(New York) The New York Stock Exchange was moving down on Monday, halted in its momentum of last week, for lack of support, technical or fundamental.
Posted at 9:39
Around 10:15 a.m., the Dow Jones dropped 0.21%, the NASDAQ index, dominated by technology stocks, lost 0.70%, and the broader S&P 500 index yielded 0.33%.
The latter had racked up four gains in five sessions and has regained more than 7% since its mid-June low.
“The question is whether the market can overshadow deteriorating fundamentals, with higher rates, persistently high inflation and slowing growth,” said Patrick O’Hare of Briefing.com in a rating.
“It was able to move forward with blinders on last week because it had dipped below several technical thresholds,” he continued, “but it may encounter resistance” on the upside.
The analyst fears in particular the downward revision of company forecasts during the results season, which will really start in mid-July.
This week, the sports equipment manufacturer Nike (Monday), the food group General Mills (Wednesday), or the network of pharmacies and drugstores Walgreems Boots Alliance (Thursday) should give some indications on the subject.
For Karl Haeling, of LBBW, Wall Street could benefit from portfolio reshuffles, usual during the last days of a quarter and a half-year.
He sees these moves benefiting equities, to the detriment of bonds, although they should also contribute to market volatility.
In fact, the bond market retreated slightly.

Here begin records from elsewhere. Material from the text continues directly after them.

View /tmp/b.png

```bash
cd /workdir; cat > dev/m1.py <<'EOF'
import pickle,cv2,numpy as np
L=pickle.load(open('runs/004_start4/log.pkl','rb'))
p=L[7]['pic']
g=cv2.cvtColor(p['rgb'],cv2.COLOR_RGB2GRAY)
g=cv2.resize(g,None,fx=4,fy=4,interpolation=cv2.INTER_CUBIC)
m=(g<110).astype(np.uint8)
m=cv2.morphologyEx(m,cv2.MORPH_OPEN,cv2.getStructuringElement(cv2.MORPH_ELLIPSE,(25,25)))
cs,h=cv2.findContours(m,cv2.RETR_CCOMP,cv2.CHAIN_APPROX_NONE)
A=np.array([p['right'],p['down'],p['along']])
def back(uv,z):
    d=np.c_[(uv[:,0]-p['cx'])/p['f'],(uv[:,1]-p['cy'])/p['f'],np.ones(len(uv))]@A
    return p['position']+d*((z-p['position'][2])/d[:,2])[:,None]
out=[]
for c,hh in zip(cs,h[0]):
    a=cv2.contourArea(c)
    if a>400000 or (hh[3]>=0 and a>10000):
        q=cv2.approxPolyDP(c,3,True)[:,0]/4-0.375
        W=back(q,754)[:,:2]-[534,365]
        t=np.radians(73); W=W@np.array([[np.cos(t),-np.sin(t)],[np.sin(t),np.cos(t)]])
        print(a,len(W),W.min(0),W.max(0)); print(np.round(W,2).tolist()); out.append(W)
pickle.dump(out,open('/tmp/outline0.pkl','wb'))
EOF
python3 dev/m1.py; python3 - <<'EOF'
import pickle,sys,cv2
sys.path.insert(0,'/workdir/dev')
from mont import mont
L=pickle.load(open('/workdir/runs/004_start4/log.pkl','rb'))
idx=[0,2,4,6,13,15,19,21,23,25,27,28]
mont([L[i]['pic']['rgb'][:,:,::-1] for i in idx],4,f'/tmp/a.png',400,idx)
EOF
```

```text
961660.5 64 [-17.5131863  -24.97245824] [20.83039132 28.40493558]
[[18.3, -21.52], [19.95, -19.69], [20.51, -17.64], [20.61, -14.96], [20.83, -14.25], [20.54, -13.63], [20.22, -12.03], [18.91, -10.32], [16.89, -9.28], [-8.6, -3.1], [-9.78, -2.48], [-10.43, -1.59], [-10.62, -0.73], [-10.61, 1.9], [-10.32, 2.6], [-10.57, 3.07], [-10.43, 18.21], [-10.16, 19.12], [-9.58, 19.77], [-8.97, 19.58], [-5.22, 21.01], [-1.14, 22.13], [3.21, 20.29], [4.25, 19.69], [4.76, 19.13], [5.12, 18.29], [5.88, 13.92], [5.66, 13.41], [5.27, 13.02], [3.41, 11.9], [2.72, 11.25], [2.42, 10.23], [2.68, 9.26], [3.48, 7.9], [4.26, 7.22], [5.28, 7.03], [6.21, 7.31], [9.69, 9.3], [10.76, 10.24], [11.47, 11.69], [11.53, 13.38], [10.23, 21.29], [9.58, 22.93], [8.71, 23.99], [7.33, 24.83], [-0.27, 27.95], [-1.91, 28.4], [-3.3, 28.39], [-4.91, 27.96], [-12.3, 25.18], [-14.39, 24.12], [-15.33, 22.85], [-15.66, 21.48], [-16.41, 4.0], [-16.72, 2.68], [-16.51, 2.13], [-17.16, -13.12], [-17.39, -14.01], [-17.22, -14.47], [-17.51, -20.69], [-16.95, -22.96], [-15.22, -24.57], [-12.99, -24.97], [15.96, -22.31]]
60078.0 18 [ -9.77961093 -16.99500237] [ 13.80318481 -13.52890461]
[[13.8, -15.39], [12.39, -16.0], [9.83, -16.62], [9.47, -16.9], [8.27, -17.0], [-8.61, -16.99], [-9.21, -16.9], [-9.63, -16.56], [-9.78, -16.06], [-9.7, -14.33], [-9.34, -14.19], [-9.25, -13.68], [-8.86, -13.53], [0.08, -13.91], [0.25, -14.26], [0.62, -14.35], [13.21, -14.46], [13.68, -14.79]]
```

The yield on 10-year US government bonds, which moves in the opposite direction to their price, rose to 3.16% from 3.12% on Friday.
Investors will follow the echoes of the forum of the European Central Bank (ECB), which brings together in Portugal several of the main central bankers of the world, in particular Christine Lagarde (ECB) and Jerome Powell, president of the American central bank (Fed).
Moreover, several members of the Fed must speak publicly during the week.
The New York market is also expecting some macroeconomic indicators later this week, mainly the consumer confidence index on Tuesday and the PCE price index, closely followed by the Fed on Thursday.
“It should be a quiet week”, anticipates Karl Haeling, in view of the long holiday weekend of July 4 [fête nationale, NDLR]which should limit trading at the end of the week.
On the odds, the health and energy sectors were doing well, while technology and growth stocks were gray, such as Nvidia (-2.46%), Netflix (-3 .71%) and Airbnb (-3.61%).
Investors were fleeing Digital World Acquisition Corp (-9.85% to 25.08 dollars), the listed vehicle which is to merge with Donald Trump’s new media group. The company said Monday that the transaction was under investigation by federal authorities.
The company Spirit Airlines fell back (-8.24% to 22.50 dollars) after the recommendation of a major consulting firm Institutional Shareholder Services (ISS) to shareholders to vote, Thursday, in favor of the acquisition by the competitor Frontier ( -9.25%).
The latter’s offer, even raised on Friday, is significantly lower than that of JetBlue (+0.75%) which, moreover, is entirely in cash, while that of Frontier is mainly in shares.
The AMC cinema chain advanced (+ 2.73% to 12.81 dollars), after a weekend which saw the film Elvis do better than expected at the box office, matching Top Gun: Maverickwhich crossed the billion dollar mark worldwide.